Indeed, B.J. Casey of the Weill Medical College of Cornell University says that too often we overgeneralize the lack of self control among adolescents. Although adolescents do show poor self control as a group, some situations and individuals are more prone to this breakdown than others.
“It is not that teens can’t make decisions, they can and they can do so efficiently,” Casey says. “It is when they must make decisions in the heat of the moment – in presence of potential or perceived threats, among peers – that the court should consider diminished responsibility of teens while still holding them accountable for their behavior.” Research suggests that this diminished ability is due to the immature development of circuitry involved in processing of negative or positive cues in the environment in the subcortical limbic regions and then in regulating responses to those cues in the prefrontal cortex.

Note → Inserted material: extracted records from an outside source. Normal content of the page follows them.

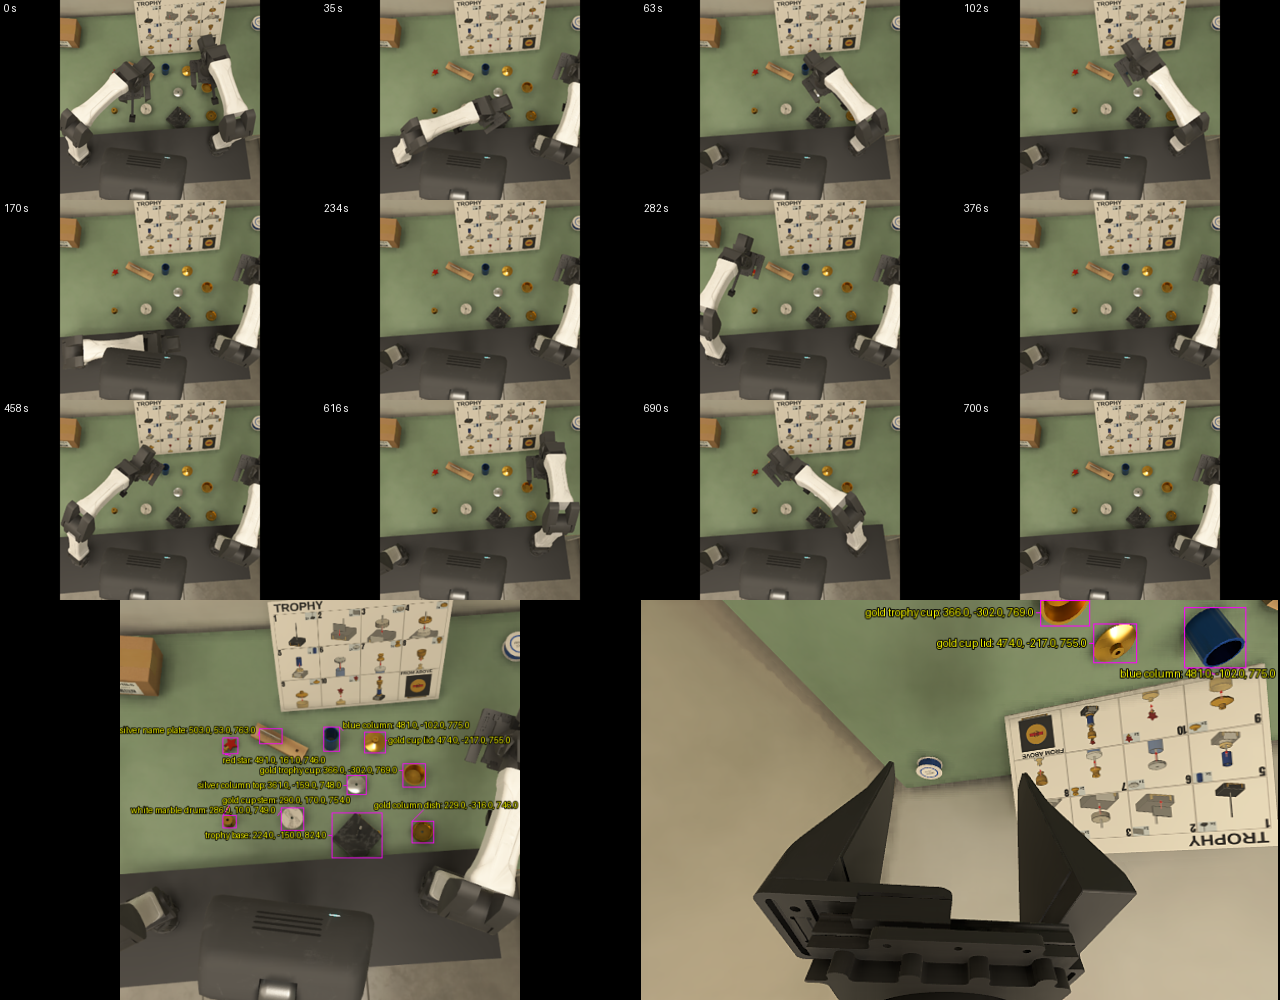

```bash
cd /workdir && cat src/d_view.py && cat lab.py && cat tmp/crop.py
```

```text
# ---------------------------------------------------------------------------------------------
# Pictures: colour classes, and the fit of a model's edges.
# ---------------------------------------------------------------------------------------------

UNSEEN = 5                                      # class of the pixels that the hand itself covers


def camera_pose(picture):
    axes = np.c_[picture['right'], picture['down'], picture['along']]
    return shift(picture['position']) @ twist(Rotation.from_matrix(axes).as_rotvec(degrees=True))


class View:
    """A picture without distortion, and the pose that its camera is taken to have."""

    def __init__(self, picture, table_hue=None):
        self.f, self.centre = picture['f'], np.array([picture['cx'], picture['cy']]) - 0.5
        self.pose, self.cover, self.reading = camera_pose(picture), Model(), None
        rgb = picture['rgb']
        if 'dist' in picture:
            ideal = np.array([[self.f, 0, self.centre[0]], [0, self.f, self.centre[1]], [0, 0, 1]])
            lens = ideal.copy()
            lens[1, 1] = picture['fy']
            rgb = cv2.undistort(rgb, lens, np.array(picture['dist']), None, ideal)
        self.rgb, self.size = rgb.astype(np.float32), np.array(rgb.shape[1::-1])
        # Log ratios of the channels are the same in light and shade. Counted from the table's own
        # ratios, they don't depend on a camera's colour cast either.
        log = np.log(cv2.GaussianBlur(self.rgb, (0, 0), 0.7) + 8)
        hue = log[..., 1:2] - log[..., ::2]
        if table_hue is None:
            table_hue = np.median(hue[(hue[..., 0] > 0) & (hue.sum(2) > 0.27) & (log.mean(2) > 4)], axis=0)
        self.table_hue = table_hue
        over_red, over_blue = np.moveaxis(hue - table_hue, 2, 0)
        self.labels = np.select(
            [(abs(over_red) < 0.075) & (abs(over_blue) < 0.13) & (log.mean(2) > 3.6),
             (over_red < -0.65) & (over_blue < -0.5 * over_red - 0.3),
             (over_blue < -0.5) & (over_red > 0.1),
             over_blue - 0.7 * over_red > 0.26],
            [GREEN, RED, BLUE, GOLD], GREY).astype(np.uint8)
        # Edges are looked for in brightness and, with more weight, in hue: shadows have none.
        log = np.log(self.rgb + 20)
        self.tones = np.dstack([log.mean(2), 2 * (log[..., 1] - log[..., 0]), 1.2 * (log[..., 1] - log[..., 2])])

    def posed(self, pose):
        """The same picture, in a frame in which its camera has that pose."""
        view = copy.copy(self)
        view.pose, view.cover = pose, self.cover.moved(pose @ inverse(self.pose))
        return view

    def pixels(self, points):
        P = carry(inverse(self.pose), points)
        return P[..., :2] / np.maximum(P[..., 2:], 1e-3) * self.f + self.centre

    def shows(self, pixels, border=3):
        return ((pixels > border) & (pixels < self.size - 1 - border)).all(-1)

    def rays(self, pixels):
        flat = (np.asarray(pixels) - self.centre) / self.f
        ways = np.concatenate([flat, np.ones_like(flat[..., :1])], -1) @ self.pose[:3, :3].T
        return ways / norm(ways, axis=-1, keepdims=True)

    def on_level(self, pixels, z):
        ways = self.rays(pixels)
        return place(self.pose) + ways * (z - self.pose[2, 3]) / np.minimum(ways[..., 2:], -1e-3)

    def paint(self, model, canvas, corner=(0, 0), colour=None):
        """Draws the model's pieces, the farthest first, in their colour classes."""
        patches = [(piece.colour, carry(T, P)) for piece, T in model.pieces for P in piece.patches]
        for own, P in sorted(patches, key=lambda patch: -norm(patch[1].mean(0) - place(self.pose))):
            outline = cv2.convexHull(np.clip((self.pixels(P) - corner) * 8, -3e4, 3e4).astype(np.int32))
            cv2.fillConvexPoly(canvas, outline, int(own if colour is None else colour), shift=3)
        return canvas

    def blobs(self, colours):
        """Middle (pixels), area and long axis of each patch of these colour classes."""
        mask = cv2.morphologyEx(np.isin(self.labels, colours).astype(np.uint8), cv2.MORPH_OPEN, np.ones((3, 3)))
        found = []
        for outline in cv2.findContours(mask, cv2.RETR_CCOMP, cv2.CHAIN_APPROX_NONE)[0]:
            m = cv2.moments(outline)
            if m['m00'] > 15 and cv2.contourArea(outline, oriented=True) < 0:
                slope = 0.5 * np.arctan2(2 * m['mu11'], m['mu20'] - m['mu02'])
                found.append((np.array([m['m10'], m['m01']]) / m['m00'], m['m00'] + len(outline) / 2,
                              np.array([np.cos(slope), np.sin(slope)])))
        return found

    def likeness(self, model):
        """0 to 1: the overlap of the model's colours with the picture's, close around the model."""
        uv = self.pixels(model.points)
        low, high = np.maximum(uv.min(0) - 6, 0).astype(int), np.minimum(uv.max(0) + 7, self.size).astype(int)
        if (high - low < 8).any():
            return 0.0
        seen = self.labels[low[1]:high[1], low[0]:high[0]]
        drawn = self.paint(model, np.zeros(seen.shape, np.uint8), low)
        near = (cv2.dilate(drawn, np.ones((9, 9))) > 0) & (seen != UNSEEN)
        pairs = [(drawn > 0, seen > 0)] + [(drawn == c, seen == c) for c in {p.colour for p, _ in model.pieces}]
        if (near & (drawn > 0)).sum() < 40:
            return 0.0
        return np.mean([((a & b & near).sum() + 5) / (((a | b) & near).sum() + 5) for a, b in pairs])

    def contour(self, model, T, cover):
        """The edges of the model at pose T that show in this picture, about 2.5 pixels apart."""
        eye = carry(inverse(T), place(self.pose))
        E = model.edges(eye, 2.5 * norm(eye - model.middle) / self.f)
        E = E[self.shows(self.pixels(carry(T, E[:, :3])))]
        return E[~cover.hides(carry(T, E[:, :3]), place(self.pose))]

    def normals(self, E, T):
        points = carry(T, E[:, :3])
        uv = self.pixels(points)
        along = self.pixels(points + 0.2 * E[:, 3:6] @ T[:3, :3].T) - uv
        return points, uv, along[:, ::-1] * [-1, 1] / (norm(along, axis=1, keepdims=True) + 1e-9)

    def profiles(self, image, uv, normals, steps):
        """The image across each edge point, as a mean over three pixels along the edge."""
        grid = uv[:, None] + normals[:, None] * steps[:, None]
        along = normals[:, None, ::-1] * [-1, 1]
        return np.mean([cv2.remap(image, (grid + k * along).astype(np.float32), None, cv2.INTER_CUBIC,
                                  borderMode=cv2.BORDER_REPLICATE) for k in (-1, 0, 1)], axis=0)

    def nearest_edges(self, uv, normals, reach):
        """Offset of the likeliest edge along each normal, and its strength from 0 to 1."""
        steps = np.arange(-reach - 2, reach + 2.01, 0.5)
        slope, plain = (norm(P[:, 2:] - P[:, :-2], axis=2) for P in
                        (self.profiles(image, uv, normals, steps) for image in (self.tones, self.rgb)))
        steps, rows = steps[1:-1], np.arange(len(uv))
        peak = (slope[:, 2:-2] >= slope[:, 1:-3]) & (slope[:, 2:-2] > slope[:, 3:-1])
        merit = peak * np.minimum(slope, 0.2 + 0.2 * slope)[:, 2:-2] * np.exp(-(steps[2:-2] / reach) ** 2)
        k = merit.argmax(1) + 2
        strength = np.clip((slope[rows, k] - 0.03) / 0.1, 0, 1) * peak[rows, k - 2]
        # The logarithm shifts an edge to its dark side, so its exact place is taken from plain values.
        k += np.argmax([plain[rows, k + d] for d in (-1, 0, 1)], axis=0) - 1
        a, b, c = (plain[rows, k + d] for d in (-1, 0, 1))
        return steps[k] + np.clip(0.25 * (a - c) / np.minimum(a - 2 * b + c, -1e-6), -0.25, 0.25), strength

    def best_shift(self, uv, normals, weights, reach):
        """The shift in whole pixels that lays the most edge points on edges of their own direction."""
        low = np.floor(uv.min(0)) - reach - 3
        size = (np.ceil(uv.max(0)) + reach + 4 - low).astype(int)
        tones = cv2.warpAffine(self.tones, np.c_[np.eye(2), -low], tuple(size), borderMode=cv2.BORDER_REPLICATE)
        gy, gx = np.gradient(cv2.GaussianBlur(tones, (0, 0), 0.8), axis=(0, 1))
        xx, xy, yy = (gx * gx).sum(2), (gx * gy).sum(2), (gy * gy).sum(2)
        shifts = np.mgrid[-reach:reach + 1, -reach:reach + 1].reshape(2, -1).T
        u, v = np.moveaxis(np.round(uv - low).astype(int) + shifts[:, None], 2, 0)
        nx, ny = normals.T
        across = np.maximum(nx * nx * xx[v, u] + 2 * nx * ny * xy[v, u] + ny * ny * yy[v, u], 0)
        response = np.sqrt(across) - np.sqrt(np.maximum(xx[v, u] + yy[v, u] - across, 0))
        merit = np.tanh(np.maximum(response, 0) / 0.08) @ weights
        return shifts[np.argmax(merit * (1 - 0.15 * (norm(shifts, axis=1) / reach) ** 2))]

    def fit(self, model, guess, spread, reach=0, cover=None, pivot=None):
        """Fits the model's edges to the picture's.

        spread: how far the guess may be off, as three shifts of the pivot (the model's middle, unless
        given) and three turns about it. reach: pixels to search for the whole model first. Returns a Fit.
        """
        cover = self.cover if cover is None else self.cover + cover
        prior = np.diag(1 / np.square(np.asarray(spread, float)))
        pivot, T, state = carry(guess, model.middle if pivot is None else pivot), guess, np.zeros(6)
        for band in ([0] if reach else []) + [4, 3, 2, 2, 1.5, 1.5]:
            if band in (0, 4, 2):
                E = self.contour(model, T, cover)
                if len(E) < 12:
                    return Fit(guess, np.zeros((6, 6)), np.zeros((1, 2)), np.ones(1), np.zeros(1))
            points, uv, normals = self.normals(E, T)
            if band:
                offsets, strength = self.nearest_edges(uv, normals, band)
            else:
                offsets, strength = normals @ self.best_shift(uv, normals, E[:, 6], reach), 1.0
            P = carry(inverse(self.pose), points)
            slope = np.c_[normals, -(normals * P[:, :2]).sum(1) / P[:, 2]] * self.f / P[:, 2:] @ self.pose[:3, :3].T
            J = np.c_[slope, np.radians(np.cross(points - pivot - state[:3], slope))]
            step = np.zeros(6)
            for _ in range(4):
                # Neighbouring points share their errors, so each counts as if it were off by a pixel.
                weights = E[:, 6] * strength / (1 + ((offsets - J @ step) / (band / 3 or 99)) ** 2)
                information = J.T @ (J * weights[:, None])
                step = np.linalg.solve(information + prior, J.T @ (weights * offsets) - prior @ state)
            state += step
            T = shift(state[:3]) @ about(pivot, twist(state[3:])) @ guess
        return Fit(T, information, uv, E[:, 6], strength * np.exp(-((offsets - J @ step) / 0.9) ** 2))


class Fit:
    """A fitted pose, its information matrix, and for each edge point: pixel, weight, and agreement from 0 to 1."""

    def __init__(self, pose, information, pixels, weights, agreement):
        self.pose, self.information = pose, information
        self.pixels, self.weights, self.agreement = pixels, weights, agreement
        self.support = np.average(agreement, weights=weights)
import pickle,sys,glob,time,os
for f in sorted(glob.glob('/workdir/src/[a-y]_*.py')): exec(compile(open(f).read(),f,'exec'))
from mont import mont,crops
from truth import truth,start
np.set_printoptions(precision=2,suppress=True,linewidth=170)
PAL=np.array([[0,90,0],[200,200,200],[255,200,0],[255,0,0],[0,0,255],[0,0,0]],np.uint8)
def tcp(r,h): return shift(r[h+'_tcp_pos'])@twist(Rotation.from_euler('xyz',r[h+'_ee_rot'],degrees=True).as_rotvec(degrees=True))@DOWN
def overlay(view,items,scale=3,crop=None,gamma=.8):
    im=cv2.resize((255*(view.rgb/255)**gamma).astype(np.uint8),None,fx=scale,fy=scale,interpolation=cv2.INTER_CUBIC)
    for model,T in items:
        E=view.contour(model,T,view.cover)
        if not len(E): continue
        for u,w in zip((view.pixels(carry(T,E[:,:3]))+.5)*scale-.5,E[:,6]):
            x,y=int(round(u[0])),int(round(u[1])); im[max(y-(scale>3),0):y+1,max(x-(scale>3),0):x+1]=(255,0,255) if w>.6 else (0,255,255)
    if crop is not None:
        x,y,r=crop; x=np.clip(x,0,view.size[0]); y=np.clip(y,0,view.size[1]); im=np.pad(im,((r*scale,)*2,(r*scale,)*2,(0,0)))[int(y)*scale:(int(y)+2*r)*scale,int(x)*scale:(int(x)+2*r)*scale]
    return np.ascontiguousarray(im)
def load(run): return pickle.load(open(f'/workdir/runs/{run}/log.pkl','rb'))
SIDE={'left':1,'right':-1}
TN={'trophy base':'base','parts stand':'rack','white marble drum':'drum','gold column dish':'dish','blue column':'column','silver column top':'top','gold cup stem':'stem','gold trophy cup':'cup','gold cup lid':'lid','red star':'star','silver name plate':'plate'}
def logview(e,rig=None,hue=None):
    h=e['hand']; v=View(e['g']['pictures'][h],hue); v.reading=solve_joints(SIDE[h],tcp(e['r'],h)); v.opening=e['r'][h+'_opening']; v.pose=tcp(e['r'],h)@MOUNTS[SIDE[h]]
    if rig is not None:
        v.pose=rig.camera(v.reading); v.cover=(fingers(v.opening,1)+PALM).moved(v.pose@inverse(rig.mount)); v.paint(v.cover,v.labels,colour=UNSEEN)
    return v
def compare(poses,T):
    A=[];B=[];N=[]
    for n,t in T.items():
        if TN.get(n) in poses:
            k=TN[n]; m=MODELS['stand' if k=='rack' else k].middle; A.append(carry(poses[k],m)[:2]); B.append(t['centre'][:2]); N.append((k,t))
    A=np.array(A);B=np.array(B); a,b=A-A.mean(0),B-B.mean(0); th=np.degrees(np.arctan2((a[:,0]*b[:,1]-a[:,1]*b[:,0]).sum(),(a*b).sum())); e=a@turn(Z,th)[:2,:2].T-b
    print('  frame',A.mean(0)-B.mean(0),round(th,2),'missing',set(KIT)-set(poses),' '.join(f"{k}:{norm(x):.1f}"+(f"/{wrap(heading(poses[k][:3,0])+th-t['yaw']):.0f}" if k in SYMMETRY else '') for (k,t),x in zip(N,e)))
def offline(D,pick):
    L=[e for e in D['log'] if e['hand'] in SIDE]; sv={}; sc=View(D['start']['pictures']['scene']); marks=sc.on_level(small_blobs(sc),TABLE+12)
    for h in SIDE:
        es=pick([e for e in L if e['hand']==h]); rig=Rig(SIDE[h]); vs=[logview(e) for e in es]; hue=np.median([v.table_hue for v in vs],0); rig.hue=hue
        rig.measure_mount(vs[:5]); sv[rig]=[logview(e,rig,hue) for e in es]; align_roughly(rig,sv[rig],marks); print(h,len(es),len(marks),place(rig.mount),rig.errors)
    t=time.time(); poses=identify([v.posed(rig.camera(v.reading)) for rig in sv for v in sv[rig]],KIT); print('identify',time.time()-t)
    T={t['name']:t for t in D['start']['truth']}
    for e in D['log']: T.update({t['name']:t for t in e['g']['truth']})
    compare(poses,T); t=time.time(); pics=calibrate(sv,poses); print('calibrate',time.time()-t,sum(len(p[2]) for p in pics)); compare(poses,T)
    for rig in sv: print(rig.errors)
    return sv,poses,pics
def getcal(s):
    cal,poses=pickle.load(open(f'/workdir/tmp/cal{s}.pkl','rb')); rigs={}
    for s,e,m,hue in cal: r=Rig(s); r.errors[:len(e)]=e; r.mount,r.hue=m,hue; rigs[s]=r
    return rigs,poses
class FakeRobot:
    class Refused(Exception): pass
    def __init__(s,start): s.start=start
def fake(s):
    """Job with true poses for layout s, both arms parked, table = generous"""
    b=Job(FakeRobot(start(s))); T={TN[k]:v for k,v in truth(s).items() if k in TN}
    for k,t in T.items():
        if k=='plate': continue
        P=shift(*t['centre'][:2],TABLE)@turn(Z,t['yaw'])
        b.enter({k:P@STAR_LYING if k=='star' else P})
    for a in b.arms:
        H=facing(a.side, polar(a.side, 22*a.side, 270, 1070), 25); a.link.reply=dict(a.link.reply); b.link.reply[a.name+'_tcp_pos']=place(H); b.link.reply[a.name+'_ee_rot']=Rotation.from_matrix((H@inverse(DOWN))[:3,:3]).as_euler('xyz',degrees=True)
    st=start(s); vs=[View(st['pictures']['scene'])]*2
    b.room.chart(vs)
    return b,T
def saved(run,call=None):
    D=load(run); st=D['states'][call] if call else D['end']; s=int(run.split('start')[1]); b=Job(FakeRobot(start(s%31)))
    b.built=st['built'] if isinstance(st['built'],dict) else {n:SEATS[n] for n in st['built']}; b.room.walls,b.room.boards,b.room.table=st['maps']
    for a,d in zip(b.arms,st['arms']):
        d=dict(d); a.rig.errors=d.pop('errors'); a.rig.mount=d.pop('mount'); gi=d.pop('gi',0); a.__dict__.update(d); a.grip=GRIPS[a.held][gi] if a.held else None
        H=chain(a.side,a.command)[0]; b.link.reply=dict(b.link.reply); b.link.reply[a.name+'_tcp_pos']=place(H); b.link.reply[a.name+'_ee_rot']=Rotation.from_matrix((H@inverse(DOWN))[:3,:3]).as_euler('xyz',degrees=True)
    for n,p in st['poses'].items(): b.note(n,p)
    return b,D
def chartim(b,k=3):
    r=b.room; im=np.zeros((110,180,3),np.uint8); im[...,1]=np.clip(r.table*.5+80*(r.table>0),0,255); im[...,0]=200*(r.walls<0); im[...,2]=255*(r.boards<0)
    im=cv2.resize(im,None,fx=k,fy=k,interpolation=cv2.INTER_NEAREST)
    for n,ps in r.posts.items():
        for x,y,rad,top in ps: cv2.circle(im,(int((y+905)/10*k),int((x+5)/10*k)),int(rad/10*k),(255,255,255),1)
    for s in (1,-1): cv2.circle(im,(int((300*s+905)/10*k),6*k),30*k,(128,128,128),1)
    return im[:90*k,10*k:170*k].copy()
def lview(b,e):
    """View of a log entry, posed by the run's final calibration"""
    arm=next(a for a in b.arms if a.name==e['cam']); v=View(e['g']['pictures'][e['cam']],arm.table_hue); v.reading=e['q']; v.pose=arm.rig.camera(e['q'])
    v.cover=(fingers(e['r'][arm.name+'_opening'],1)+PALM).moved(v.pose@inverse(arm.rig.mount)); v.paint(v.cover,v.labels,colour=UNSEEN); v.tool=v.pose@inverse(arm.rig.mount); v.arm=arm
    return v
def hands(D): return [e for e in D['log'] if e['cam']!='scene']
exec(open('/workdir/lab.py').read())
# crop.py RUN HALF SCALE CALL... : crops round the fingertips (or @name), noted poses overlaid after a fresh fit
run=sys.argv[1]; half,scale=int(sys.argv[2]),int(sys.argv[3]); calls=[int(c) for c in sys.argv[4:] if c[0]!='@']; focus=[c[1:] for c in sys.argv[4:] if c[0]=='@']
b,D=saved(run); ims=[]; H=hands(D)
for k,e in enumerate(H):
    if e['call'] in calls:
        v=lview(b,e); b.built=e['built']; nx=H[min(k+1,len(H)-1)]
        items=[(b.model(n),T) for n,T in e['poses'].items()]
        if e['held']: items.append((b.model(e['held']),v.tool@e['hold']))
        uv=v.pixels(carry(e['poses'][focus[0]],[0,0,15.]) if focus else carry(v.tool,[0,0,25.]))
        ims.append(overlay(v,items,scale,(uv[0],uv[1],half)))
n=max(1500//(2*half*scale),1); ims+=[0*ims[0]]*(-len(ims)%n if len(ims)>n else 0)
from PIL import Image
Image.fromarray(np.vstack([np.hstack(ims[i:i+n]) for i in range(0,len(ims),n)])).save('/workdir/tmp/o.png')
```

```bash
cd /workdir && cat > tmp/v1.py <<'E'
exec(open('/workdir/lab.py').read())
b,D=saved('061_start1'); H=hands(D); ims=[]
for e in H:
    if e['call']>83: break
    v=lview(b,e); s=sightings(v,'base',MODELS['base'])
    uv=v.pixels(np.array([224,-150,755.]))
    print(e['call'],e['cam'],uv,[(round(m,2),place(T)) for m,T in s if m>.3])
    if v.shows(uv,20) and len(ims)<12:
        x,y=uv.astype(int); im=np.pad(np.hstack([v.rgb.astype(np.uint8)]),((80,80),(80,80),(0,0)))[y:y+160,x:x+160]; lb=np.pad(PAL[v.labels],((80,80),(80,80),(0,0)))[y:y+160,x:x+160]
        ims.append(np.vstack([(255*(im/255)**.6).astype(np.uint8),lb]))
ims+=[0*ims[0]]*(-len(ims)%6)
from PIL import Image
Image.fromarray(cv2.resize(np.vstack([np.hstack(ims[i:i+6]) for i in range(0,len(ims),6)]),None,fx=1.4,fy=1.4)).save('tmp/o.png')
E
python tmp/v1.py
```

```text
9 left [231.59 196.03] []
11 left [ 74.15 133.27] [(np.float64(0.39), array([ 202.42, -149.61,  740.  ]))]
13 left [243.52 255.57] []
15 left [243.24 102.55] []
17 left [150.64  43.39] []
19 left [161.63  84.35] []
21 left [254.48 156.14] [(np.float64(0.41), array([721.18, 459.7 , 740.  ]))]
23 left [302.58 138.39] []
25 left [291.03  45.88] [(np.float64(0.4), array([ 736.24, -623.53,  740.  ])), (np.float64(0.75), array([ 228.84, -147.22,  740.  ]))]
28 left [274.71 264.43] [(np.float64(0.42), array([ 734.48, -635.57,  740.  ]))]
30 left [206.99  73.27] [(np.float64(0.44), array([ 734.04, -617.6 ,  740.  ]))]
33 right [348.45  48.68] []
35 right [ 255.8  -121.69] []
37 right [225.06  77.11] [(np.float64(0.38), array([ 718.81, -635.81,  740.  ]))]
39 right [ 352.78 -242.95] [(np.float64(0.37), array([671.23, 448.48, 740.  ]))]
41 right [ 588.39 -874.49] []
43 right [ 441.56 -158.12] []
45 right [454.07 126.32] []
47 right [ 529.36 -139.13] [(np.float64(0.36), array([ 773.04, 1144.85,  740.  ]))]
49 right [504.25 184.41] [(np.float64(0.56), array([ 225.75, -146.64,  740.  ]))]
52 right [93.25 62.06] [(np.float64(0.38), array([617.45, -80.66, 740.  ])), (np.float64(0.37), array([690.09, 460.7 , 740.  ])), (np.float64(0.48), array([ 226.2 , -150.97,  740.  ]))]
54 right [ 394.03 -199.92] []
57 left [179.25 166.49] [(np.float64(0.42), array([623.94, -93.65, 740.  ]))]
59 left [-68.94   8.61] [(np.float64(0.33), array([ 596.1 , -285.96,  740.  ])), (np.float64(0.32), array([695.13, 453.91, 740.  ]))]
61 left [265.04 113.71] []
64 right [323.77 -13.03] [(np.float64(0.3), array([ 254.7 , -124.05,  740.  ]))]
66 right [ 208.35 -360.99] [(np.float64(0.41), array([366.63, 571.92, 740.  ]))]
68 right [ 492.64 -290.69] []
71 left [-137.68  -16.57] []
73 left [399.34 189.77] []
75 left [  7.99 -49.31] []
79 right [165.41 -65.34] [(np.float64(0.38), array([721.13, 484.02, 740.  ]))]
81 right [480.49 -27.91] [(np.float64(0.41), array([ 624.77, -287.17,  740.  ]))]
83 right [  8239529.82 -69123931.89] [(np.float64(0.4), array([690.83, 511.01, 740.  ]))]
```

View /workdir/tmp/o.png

The body of research to date is at the group-level, however, and is not yet able to comment on the neurobiological maturity of an individual adolescent. To help provide more guidance on this issue in legal settings, Casey and colleagues are working alongside legal scholars on a developmental imaging study, funded by the MacArthur Foundation, that is examining behaviors relevant to juvenile criminal behavior, including impulsivity and peer influence.
Making real-world connections
The same type of work – to connect brain imaging to particular behaviors in the real-world – is ongoing in a number of other areas, including fMRI-based lie detection and linking negligence to specific mental states. “It’s a big leap to go from a laboratory setting, in which impulse control may be measured by one’s ability to not press a button in response to a stimulus, to the real-world, where the question is whether someone had requisite self-control not to tie up an innocent person and throw them off a bridge.” Shen says. “I don’t see neuroscience solving these big problems anytime soon, and so the question for law becomes: What do we do with this uncertainty? I think this is where we’re at right now, and where we’ll be for some time.”
“With a few notable exceptions such as death penalty cases, cases where a juvenile is facing a very stiff sentence, and litigating brain injury claims, ‘law and neuroscience’ is not familiar to most lawyers,” Shen says. “But this might change – and soon.” The ongoing work is vital, he says, for laying a foundation for a future that’s yet to come, and he hopes that more neuroscientists will increasingly collaborate with legal scholars.